Educational & Outreach Activities

4 Curricula, factsheets or educational tools
58 Other educational activities: In-person garden-related educational sessions with students ages 5-8.

Participation Summary:

5 Farmers/ranchers
136 Youth
40 Parents
3 Educators
18 Other adults
Education/outreach description:

Between March and May, we created 4 unique educational videos that were sent home to students and their families using distance learning during COVID.  These videos included virtual "farm tours" as well as taught about susutainable agricultural practices such as composting, vermiculure, and gardening in general.  Additionally, we were able to host in-person Sprouts lessons at the Amesville Elementary school garden in the spring 2021 and successfully completed an end of the year assesment of our programming.

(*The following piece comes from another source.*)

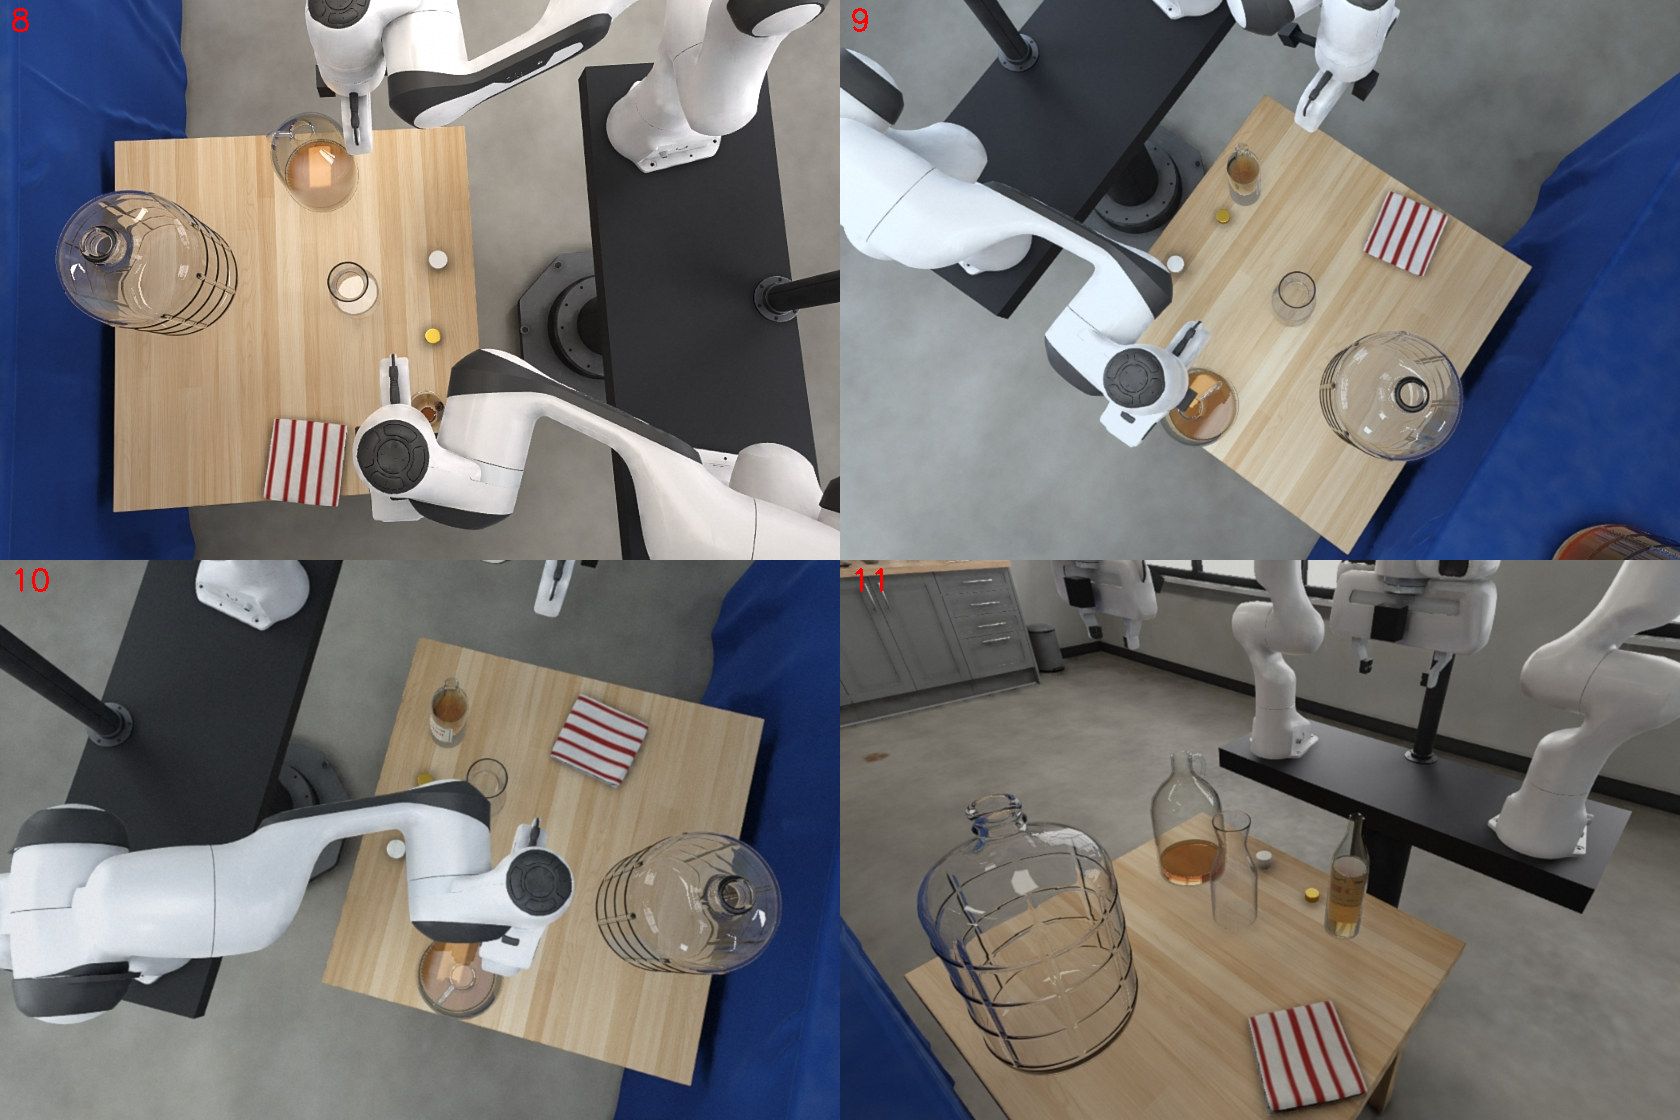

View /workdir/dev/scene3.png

During the summer of 2021, we were able to engage 18 volunteers to assist with school garden maintenace, incentivising them with farmers market gift certificates supported by this SARE Youth Educator Grant.  This ensured the gardens would be in good condition for the students to come back to at the beginning of the next academic year as well as provided food to food-insecure families throughout the community. The summertime was planning time for our team, as well as developing and implementing pre-tests to go out to parents, students, and teachers at the start of the school year.

We were able to be in-person with all 10 first grade classrooms across 2 districts September-Dec 2021. In-person Sprouts classes brought hands-on activities both in school gardens and in the classrooms, introducing important concepts and building enthusiasm for growing food in an environmentally friendly way.  We were able to bring in Ronda Clark, of Blackberry Sage Farm, to the Amesville Elementary where she presented to the students all about her growing of loofahs, seed collection, pollinators, and "what it's like to be a farmer."  Additionally, we gathered footage for the next series of "virtual field trips," to be edited soon and shared with students then released to their families in winter 2022.  Finally, we sent home a mid-year newsletter, including a list of program sponsors, home to 185 families mid-December. 

 

 

Any opinions, findings, conclusions, or recommendations expressed in this publication are those of the author(s) and do not necessarily reflect the view of the U.S. Department of Agriculture or SARE.